A Coca-Cola terá de manter separada a estrutura de produção de chás prontos que comprou da Leão Júnior. A medida não atinge a chamada "linha seca" da operação - os chás em saquinhos - pois a Coca-Cola não atua neste mercado e, portanto, a união das empresas não gerou, neste ponto, qualquer concentração.
O objetivo do acordo é manter as estruturas das empresas separadas até o julgamento do negócio. Com isso, o Cade evita que a aquisição se torne irreversível no futuro, caso conclua que é prejudicial à concorrência. O acordo é chamado de Acordo de Preservação da Reversibilidade da Operação (Apro).
"As empresas se comprometem a assegurar a reversibilidade da operação", disse o conselheiro Paulo Furquim, relator do processo. Segundo ele, a Coca-Cola deve manter em pleno funcionamento as fábricas da Leão Júnior e preservar a existência de estrutura administrativa própria naquela empresa. A Coca-Cola também terá de manter investimentos em marketing nas marcas de chás gelados da Leão Júnior, dentro da média de 2005 e 2006. Não serão aceitas mudanças substanciais na estrutura de produção e de distribuição do Mate Leão. "O Apro buscou garantir a preservação dos valores tangíveis e intangíveis da Leão júnior e as linhas de produção totalmente separadas", explicou Furquim.
As empresas terão de apresentar relatórios bimestrais sobre o cumprimento do Apro. O primeiro relatório deverá ser encaminhado ao Cade em 22 de outubro próximo. Caso descumpram qualquer cláusula do Apro, elas estão sujeitas a multa diária de R$ 10 mil.
A Coca-Cola possui as marcas Nestea (chá preto) e Nestea Mate (chá mate). A Leão Júnior, faz o Matte Leão (chá mate), o Leão Iced Tea (chá preto) e o Green tea (chá verde). A Coca-Cola dividiu os mercados de iced tea e de chás pretos, sob a argumentação de que possuem sabores diferentes. Alegou ao Cade que haveria concentração "pouco significativa" no mercado de iced tea pois a fatia da Leão Júnior seria reduzida nesse mercado. E que haveria pequena concentração no mercado de chá mate, já que a Coca-Cola apenas atua no mercado da "Grande Rio de Janeiro", com reduzida fatia.
Mas, a Pepsi, que se opõe à aprovação do negócio no Cade, alegou que os mercados de iced tea e de chás pretos devem ser vistos como um só. Segundo a Pepsi, ambas as bebidas são elaboradas a partir de folhas de chá e não apresentam grande variação na composição química.

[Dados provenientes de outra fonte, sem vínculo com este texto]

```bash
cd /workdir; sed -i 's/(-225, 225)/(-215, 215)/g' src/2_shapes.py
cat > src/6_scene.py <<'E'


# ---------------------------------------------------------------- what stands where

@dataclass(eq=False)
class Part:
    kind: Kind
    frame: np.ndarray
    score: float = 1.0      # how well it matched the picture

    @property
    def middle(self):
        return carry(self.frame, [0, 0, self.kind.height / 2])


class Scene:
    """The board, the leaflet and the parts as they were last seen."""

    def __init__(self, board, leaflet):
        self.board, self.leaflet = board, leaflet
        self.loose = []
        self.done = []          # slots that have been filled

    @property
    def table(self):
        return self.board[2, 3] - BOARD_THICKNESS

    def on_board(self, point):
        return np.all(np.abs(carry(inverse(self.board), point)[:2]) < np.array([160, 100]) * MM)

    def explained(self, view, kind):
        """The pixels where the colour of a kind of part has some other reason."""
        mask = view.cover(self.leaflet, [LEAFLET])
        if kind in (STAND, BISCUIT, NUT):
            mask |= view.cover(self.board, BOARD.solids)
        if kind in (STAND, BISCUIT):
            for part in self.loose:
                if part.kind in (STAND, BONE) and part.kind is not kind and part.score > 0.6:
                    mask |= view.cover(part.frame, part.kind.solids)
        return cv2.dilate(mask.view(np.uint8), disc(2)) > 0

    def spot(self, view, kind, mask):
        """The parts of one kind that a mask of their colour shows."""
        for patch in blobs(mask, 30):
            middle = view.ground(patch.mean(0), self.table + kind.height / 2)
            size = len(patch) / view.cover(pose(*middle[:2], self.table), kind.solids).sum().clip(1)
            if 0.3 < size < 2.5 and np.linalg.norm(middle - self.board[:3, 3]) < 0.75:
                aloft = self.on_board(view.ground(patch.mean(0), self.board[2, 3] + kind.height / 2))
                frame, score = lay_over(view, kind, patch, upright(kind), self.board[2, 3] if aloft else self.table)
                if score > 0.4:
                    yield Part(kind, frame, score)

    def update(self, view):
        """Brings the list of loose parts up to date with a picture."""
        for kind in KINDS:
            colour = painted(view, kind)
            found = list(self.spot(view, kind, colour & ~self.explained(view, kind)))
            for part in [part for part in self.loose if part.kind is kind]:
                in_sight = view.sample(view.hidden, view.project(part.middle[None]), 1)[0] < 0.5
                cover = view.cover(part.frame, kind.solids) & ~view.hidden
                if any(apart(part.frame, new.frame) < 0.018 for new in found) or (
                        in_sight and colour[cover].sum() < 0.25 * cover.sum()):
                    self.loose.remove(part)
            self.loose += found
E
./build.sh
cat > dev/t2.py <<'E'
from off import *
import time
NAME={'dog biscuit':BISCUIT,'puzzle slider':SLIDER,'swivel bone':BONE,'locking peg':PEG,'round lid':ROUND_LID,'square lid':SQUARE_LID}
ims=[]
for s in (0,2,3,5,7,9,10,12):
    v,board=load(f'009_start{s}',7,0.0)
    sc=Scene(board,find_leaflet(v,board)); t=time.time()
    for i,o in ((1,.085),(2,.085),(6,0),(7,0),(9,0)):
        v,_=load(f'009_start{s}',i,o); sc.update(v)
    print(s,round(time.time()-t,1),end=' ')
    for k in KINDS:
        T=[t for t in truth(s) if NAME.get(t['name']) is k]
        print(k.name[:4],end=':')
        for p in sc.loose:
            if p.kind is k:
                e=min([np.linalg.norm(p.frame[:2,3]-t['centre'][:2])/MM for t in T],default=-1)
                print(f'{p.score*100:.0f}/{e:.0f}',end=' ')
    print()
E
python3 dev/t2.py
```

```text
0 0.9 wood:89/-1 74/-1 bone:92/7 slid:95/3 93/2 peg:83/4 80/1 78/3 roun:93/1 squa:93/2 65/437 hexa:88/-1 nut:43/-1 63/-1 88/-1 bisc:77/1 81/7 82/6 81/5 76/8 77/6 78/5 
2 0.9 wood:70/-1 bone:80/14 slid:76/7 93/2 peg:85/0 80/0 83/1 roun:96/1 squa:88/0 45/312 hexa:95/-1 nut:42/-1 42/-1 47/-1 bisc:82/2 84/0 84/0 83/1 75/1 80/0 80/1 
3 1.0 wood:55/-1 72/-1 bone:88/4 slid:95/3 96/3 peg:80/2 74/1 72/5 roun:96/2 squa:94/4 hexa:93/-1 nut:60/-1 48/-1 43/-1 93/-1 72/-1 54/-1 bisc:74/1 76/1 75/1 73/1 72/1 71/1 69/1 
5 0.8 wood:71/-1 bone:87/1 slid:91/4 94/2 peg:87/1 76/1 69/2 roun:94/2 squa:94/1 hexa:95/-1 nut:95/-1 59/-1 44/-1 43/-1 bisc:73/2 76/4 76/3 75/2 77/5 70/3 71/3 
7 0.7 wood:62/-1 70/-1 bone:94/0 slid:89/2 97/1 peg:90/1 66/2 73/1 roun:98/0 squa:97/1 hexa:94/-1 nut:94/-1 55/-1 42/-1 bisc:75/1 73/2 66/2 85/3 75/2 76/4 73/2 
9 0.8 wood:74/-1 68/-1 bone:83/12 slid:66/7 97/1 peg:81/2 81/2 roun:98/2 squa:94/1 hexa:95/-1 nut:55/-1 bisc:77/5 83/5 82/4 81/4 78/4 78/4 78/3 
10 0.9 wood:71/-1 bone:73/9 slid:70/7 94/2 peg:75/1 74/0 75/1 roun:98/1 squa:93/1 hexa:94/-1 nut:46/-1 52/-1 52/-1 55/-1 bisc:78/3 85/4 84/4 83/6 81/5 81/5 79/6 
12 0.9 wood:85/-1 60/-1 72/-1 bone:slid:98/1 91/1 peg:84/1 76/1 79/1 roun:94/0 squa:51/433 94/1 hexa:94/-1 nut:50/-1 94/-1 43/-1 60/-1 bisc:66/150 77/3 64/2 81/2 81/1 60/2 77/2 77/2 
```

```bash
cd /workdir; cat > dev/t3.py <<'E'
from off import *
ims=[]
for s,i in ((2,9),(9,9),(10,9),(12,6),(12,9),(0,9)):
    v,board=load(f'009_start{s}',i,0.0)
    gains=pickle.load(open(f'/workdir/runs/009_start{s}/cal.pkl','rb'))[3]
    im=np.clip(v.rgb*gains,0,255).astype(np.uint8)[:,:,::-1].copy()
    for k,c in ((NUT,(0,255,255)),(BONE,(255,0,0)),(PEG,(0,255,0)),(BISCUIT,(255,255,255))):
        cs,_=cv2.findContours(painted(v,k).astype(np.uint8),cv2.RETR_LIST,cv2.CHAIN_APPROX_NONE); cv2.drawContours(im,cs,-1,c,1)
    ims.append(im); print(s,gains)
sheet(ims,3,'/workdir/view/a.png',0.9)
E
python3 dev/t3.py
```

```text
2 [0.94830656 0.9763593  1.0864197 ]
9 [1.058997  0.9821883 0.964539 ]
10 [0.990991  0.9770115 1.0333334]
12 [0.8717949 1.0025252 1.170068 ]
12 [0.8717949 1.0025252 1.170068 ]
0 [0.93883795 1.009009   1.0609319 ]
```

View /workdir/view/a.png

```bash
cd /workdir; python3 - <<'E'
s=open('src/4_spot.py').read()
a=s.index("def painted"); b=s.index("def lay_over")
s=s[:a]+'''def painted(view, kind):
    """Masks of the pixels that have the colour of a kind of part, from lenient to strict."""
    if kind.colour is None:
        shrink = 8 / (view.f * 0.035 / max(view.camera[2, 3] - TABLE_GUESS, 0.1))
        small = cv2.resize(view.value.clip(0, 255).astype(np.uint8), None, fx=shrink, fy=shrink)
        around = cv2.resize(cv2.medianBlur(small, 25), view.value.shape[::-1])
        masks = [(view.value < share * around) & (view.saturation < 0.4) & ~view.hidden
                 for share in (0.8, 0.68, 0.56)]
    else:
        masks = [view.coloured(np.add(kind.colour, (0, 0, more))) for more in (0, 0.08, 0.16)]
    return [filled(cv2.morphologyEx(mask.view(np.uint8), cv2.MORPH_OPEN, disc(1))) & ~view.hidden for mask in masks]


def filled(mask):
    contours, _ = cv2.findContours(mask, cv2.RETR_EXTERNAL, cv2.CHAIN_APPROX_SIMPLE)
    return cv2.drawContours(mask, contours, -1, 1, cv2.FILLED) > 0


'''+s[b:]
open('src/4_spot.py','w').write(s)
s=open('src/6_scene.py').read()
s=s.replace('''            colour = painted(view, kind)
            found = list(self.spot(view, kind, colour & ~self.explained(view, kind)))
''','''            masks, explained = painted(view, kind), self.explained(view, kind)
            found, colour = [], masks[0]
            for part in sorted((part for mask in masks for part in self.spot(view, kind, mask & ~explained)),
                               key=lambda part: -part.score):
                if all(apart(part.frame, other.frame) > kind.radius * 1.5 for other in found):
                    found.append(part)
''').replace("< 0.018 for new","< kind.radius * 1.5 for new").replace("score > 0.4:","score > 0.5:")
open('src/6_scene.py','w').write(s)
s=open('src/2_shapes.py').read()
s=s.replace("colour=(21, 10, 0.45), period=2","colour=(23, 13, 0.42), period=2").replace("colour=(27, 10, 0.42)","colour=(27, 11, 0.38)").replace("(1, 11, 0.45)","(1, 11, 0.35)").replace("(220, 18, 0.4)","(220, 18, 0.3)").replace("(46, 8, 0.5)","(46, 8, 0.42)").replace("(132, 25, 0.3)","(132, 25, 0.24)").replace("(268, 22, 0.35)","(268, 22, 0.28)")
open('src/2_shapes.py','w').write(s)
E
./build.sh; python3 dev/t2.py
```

Além disso, são percebidas como uma opção de consumo mais saudável e como produtos substitutos pelos consumidores.
O Cade ainda não definiu se irá analisar estes mercados (iced tea e chá preto) separadamente ou não. Mas optou por suspender os efeitos da fusão na produção de iced teas e de chás pretos para evitar que o negócio se transforme num fato consumado e seja impossível a separação das linhas Nestea e Mate Leão no futuro.